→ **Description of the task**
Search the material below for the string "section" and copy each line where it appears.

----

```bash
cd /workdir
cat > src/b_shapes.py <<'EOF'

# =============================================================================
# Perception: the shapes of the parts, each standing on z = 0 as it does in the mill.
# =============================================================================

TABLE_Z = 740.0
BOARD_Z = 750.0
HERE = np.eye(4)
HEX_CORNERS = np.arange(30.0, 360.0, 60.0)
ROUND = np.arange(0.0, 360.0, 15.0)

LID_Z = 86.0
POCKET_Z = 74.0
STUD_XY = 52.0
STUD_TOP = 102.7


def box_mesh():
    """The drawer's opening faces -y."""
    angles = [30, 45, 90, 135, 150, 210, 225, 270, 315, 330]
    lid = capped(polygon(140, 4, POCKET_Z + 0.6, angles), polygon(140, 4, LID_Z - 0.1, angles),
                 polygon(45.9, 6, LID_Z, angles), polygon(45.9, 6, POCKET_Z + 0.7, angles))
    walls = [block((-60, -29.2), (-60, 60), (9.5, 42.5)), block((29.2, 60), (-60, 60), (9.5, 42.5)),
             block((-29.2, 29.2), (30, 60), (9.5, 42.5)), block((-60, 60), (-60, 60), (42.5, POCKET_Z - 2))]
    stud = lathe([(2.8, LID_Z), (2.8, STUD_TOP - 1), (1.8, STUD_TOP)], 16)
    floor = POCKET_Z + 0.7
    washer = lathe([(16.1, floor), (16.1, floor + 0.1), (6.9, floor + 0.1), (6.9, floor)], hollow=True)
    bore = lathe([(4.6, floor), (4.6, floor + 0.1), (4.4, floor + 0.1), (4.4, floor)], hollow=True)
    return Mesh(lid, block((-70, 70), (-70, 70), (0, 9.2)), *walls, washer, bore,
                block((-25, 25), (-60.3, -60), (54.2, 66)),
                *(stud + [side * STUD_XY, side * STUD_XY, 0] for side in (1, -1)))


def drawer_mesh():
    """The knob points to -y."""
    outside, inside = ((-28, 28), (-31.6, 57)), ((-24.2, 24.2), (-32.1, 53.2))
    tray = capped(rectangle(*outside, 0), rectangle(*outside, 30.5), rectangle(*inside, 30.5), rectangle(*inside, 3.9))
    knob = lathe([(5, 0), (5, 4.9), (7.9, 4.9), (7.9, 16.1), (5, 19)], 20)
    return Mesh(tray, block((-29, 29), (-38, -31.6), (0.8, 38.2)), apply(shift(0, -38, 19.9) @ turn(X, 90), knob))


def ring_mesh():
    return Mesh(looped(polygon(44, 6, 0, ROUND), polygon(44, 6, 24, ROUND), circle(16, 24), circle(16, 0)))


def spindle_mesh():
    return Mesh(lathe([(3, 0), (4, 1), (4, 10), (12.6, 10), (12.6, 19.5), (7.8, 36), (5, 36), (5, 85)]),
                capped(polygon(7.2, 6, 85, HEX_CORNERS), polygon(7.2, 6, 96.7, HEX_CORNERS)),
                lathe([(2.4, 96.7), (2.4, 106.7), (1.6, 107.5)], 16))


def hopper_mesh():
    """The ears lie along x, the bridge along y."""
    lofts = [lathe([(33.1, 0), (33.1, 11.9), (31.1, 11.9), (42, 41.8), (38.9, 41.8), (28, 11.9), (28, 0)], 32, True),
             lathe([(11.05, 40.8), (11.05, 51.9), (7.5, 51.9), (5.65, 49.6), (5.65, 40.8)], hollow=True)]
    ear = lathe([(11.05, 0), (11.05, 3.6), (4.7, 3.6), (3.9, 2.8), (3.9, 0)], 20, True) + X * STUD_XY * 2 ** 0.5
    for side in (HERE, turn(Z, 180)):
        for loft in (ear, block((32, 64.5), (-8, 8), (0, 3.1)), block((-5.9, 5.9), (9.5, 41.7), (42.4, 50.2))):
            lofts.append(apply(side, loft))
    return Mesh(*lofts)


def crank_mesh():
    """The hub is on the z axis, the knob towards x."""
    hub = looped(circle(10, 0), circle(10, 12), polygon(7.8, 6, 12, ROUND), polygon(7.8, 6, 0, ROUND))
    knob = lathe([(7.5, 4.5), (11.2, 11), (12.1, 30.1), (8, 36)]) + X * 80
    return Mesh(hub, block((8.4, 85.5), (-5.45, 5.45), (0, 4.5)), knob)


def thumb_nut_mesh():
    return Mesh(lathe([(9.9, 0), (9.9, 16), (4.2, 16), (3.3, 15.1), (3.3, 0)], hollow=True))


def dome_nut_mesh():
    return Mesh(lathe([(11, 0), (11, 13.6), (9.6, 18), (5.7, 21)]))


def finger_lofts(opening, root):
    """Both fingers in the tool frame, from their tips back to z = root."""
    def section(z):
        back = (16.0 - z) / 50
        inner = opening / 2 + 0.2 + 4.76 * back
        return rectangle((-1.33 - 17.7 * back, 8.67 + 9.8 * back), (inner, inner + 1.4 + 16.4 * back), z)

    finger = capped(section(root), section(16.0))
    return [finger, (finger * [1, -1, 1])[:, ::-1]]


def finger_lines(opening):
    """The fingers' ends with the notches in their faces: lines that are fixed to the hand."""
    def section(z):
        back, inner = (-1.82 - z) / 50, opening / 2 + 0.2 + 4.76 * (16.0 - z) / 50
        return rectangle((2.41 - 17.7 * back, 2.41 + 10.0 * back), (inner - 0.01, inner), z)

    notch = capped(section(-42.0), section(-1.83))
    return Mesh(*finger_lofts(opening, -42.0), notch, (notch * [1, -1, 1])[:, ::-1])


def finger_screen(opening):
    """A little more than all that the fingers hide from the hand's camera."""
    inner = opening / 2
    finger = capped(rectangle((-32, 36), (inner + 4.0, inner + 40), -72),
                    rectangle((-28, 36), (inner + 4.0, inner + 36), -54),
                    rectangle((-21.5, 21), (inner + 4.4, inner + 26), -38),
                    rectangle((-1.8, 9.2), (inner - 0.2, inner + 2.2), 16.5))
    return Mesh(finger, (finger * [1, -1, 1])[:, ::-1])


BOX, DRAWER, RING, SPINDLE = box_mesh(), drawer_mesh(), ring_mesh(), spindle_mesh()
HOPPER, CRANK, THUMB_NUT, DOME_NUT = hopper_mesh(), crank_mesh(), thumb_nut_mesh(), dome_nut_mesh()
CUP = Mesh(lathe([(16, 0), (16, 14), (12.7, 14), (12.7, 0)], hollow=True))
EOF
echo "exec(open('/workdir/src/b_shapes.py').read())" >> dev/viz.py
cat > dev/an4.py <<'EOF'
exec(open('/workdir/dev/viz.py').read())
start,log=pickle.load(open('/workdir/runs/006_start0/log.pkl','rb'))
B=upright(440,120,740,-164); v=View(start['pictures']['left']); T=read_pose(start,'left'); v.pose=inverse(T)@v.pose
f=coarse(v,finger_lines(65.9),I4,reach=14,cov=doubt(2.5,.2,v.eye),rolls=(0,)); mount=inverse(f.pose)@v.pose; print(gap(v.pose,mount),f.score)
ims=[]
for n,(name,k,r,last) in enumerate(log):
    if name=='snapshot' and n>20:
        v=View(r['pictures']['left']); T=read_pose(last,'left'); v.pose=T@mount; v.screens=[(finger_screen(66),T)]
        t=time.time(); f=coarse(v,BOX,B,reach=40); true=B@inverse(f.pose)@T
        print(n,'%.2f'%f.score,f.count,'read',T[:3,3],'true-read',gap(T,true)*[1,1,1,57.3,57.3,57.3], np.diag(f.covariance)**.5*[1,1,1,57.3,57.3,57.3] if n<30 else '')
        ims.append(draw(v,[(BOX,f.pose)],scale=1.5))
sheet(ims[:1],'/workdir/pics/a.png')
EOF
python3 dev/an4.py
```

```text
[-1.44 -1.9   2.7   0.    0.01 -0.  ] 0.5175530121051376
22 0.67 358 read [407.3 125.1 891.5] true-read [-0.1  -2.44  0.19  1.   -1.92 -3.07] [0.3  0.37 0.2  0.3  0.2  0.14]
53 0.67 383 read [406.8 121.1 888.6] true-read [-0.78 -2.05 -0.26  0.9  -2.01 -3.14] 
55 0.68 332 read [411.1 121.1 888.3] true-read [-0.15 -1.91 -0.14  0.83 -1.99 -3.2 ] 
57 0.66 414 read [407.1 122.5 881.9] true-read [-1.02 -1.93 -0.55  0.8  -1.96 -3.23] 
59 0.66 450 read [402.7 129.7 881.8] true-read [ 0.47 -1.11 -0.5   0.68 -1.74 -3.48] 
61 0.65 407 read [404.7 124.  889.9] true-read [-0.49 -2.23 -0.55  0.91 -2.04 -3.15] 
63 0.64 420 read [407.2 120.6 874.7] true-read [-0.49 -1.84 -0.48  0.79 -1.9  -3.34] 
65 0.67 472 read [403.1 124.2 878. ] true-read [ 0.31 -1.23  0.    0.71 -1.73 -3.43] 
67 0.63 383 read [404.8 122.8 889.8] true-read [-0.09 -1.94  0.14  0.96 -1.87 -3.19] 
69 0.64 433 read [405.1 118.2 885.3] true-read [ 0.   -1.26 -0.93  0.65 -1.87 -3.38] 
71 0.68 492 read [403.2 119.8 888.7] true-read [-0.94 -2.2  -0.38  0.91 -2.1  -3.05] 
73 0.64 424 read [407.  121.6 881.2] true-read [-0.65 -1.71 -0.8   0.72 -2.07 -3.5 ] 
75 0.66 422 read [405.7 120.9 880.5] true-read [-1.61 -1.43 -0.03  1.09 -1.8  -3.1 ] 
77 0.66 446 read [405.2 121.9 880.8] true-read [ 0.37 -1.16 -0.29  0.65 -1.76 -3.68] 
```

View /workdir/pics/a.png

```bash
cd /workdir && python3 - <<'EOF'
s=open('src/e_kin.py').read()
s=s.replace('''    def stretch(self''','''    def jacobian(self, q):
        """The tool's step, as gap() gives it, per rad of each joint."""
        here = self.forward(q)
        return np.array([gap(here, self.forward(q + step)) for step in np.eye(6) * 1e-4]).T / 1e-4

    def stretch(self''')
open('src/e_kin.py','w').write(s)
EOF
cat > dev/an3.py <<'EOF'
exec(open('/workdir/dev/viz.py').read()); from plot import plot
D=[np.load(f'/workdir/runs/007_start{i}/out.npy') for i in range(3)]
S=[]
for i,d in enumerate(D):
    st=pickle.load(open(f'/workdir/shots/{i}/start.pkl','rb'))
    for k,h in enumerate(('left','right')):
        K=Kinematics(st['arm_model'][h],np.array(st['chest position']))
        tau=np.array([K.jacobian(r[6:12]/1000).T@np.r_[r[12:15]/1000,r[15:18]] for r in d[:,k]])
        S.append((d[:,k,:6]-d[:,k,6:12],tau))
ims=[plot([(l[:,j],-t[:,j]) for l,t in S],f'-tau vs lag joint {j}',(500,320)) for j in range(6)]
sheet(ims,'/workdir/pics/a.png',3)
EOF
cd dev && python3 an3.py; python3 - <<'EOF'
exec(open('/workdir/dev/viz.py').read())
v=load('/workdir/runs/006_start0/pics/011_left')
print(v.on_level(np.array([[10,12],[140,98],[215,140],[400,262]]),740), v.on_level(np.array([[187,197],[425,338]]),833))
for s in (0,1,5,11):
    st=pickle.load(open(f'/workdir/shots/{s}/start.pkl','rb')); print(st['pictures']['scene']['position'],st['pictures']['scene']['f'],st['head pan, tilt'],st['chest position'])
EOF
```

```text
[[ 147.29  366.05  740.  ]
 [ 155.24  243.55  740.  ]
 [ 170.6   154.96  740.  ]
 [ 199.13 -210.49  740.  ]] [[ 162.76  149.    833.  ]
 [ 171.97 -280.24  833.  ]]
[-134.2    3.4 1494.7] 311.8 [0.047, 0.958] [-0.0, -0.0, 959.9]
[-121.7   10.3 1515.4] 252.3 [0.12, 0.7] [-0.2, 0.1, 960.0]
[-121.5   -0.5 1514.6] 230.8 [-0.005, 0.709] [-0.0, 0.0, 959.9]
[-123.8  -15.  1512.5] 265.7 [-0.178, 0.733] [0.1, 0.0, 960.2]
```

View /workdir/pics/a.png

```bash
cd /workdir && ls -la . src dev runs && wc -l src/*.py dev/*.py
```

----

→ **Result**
    def section(z):
    finger = capped(section(root), section(16.0))
    def section(z):
    notch = capped(section(-42.0), section(-1.83))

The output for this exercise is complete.